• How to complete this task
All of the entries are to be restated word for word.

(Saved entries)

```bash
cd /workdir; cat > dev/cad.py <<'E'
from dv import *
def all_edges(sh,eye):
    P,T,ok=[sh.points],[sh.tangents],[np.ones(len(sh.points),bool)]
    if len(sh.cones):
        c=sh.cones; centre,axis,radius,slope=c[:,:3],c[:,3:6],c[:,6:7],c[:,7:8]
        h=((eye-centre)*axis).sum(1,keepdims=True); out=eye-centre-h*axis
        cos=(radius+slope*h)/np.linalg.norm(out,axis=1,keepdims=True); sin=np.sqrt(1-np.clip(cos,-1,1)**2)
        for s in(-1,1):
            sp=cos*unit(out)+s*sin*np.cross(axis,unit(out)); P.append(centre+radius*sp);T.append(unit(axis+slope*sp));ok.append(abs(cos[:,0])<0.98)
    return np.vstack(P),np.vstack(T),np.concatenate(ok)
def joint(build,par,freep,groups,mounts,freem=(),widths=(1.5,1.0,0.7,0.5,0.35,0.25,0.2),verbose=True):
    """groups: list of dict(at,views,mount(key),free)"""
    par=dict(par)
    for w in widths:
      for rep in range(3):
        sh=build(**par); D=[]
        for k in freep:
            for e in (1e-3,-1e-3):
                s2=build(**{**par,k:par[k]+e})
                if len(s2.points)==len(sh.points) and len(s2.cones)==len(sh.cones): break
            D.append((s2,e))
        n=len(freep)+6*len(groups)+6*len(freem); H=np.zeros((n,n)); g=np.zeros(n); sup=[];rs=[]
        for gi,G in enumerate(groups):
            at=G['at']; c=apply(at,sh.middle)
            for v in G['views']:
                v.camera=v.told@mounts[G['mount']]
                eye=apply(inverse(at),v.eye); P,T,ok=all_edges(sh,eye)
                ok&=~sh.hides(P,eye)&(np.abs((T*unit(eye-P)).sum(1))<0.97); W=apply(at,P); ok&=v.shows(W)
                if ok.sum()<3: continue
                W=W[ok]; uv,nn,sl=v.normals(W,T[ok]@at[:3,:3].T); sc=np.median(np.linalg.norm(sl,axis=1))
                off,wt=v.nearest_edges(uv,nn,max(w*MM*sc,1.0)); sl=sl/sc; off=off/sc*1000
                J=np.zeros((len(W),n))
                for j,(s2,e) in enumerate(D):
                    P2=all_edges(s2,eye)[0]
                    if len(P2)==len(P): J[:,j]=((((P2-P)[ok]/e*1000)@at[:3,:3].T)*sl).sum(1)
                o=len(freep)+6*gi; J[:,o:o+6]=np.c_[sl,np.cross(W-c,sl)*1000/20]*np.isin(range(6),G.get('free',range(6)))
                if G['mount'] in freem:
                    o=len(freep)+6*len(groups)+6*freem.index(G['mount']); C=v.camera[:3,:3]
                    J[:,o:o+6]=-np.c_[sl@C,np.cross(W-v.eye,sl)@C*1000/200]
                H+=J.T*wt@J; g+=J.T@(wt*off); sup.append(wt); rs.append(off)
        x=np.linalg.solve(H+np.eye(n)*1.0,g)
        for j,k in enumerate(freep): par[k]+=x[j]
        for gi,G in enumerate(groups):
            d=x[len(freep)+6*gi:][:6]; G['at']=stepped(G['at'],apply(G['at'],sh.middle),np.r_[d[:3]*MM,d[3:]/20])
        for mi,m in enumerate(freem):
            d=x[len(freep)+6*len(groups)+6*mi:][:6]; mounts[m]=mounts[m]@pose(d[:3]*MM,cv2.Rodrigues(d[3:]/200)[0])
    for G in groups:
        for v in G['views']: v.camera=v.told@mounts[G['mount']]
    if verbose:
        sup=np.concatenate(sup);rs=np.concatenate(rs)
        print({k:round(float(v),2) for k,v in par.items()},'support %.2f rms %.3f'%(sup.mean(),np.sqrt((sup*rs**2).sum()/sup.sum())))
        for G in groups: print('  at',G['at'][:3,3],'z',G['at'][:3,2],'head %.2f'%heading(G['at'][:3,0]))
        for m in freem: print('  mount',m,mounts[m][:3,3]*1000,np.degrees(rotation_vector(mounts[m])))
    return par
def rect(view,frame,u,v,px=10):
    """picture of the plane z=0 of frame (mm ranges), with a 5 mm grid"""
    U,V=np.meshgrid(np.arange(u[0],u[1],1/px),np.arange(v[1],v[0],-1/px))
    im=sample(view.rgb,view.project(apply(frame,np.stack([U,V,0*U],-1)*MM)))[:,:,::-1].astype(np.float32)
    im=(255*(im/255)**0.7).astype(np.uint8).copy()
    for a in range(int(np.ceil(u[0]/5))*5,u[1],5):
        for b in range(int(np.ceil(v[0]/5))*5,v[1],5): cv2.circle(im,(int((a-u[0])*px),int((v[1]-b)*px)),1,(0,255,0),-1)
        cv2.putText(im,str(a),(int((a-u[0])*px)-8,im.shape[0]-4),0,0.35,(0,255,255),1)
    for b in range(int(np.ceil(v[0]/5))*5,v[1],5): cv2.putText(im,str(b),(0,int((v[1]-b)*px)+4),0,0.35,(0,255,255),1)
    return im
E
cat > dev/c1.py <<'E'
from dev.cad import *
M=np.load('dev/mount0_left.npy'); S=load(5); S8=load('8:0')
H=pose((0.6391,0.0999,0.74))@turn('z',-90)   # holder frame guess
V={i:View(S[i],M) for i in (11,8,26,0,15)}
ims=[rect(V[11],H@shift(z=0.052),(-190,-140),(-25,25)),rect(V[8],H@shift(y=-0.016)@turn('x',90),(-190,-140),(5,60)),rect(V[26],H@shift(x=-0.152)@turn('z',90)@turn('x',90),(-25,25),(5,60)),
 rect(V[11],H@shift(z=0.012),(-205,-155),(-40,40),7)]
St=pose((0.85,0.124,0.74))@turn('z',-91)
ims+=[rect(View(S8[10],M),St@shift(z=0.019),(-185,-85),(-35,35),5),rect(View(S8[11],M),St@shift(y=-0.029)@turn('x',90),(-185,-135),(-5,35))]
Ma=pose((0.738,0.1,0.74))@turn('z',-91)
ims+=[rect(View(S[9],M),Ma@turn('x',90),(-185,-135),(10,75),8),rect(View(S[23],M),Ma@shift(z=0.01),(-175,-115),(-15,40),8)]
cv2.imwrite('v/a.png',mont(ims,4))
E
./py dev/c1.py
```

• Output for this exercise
```bash
cd /workdir; cat > dev/cad.py <<'E'
from dv import *
def all_edges(sh,eye):
    P,T,ok=[sh.points],[sh.tangents],[np.ones(len(sh.points),bool)]
    if len(sh.cones):
        c=sh.cones; centre,axis,radius,slope=c[:,:3],c[:,3:6],c[:,6:7],c[:,7:8]
        h=((eye-centre)*axis).sum(1,keepdims=True); out=eye-centre-h*axis
        cos=(radius+slope*h)/np.linalg.norm(out,axis=1,keepdims=True); sin=np.sqrt(1-np.clip(cos,-1,1)**2)
        for s in(-1,1):
            sp=cos*unit(out)+s*sin*np.cross(axis,unit(out)); P.append(centre+radius*sp);T.append(unit(axis+slope*sp));ok.append(abs(cos[:,0])<0.98)
    return np.vstack(P),np.vstack(T),np.concatenate(ok)
def joint(build,par,freep,groups,mounts,freem=(),widths=(1.5,1.0,0.7,0.5,0.35,0.25,0.2),verbose=True):
    """groups: list of dict(at,views,mount(key),free)"""
    par=dict(par)
    for w in widths:
      for rep in range(3):
        sh=build(**par); D=[]
        for k in freep:
            for e in (1e-3,-1e-3):
                s2=build(**{**par,k:par[k]+e})
                if len(s2.points)==len(sh.points) and len(s2.cones)==len(sh.cones): break
            D.append((s2,e))
        n=len(freep)+6*len(groups)+6*len(freem); H=np.zeros((n,n)); g=np.zeros(n); sup=[];rs=[]
        for gi,G in enumerate(groups):
            at=G['at']; c=apply(at,sh.middle)
            for v in G['views']:
                v.camera=v.told@mounts[G['mount']]
                eye=apply(inverse(at),v.eye); P,T,ok=all_edges(sh,eye)
                ok&=~sh.hides(P,eye)&(np.abs((T*unit(eye-P)).sum(1))<0.97); W=apply(at,P); ok&=v.shows(W)
                if ok.sum()<3: continue
                W=W[ok]; uv,nn,sl=v.normals(W,T[ok]@at[:3,:3].T); sc=np.median(np.linalg.norm(sl,axis=1))
                off,wt=v.nearest_edges(uv,nn,max(w*MM*sc,1.0)); sl=sl/sc; off=off/sc*1000
                J=np.zeros((len(W),n))
                for j,(s2,e) in enumerate(D):
                    P2=all_edges(s2,eye)[0]
                    if len(P2)==len(P): J[:,j]=((((P2-P)[ok]/e*1000)@at[:3,:3].T)*sl).sum(1)
                o=len(freep)+6*gi; J[:,o:o+6]=np.c_[sl,np.cross(W-c,sl)*1000/20]*np.isin(range(6),G.get('free',range(6)))
                if G['mount'] in freem:
                    o=len(freep)+6*len(groups)+6*freem.index(G['mount']); C=v.camera[:3,:3]
                    J[:,o:o+6]=-np.c_[sl@C,np.cross(W-v.eye,sl)@C*1000/200]
                H+=J.T*wt@J; g+=J.T@(wt*off); sup.append(wt); rs.append(off)
        x=np.linalg.solve(H+np.eye(n)*1.0,g)
        for j,k in enumerate(freep): par[k]+=x[j]
        for gi,G in enumerate(groups):
            d=x[len(freep)+6*gi:][:6]; G['at']=stepped(G['at'],apply(G['at'],sh.middle),np.r_[d[:3]*MM,d[3:]/20])
        for mi,m in enumerate(freem):
            d=x[len(freep)+6*len(groups)+6*mi:][:6]; mounts[m]=mounts[m]@pose(d[:3]*MM,cv2.Rodrigues(d[3:]/200)[0])
    for G in groups:
        for v in G['views']: v.camera=v.told@mounts[G['mount']]
    if verbose:
        sup=np.concatenate(sup);rs=np.concatenate(rs)
        print({k:round(float(v),2) for k,v in par.items()},'support %.2f rms %.3f'%(sup.mean(),np.sqrt((sup*rs**2).sum()/sup.sum())))
        for G in groups: print('  at',G['at'][:3,3],'z',G['at'][:3,2],'head %.2f'%heading(G['at'][:3,0]))
        for m in freem: print('  mount',m,mounts[m][:3,3]*1000,np.degrees(rotation_vector(mounts[m])))
    return par
def rect(view,frame,u,v,px=10):
    """picture of the plane z=0 of frame (mm ranges), with a 5 mm grid"""
    U,V=np.meshgrid(np.arange(u[0],u[1],1/px),np.arange(v[1],v[0],-1/px))
    im=sample(view.rgb,view.project(apply(frame,np.stack([U,V,0*U],-1)*MM)))[:,:,::-1].astype(np.float32)
    im=(255*(im/255)**0.7).astype(np.uint8).copy()
    for a in range(int(np.ceil(u[0]/5))*5,u[1],5):
        for b in range(int(np.ceil(v[0]/5))*5,v[1],5): cv2.circle(im,(int((a-u[0])*px),int((v[1]-b)*px)),1,(0,255,0),-1)
        cv2.putText(im,str(a),(int((a-u[0])*px)-8,im.shape[0]-4),0,0.35,(0,255,255),1)
    for b in range(int(np.ceil(v[0]/5))*5,v[1],5): cv2.putText(im,str(b),(0,int((v[1]-b)*px)+4),0,0.35,(0,255,255),1)
    return im
E
cat > dev/c1.py <<'E'
from dev.cad import *
M=np.load('dev/mount0_left.npy'); S=load(5); S8=load('8:0')
H=pose((0.6391,0.0999,0.74))@turn('z',-90)   # holder frame guess
V={i:View(S[i],M) for i in (11,8,26,0,15)}
ims=[rect(V[11],H@shift(z=0.052),(-190,-140),(-25,25)),rect(V[8],H@shift(y=-0.016)@turn('x',90),(-190,-140),(5,60)),rect(V[26],H@shift(x=-0.152)@turn('z',90)@turn('x',90),(-25,25),(5,60)),
 rect(V[11],H@shift(z=0.012),(-205,-155),(-40,40),7)]
St=pose((0.85,0.124,0.74))@turn('z',-91)
ims+=[rect(View(S8[10],M),St@shift(z=0.019),(-185,-85),(-35,35),5),rect(View(S8[11],M),St@shift(y=-0.029)@turn('x',90),(-185,-135),(-5,35))]
Ma=pose((0.738,0.1,0.74))@turn('z',-91)
ims+=[rect(View(S[9],M),Ma@turn('x',90),(-185,-135),(10,75),8),rect(View(S[23],M),Ma@shift(z=0.01),(-175,-115),(-15,40),8)]
cv2.imwrite('v/a.png',mont(ims,4))
E
./py dev/c1.py
```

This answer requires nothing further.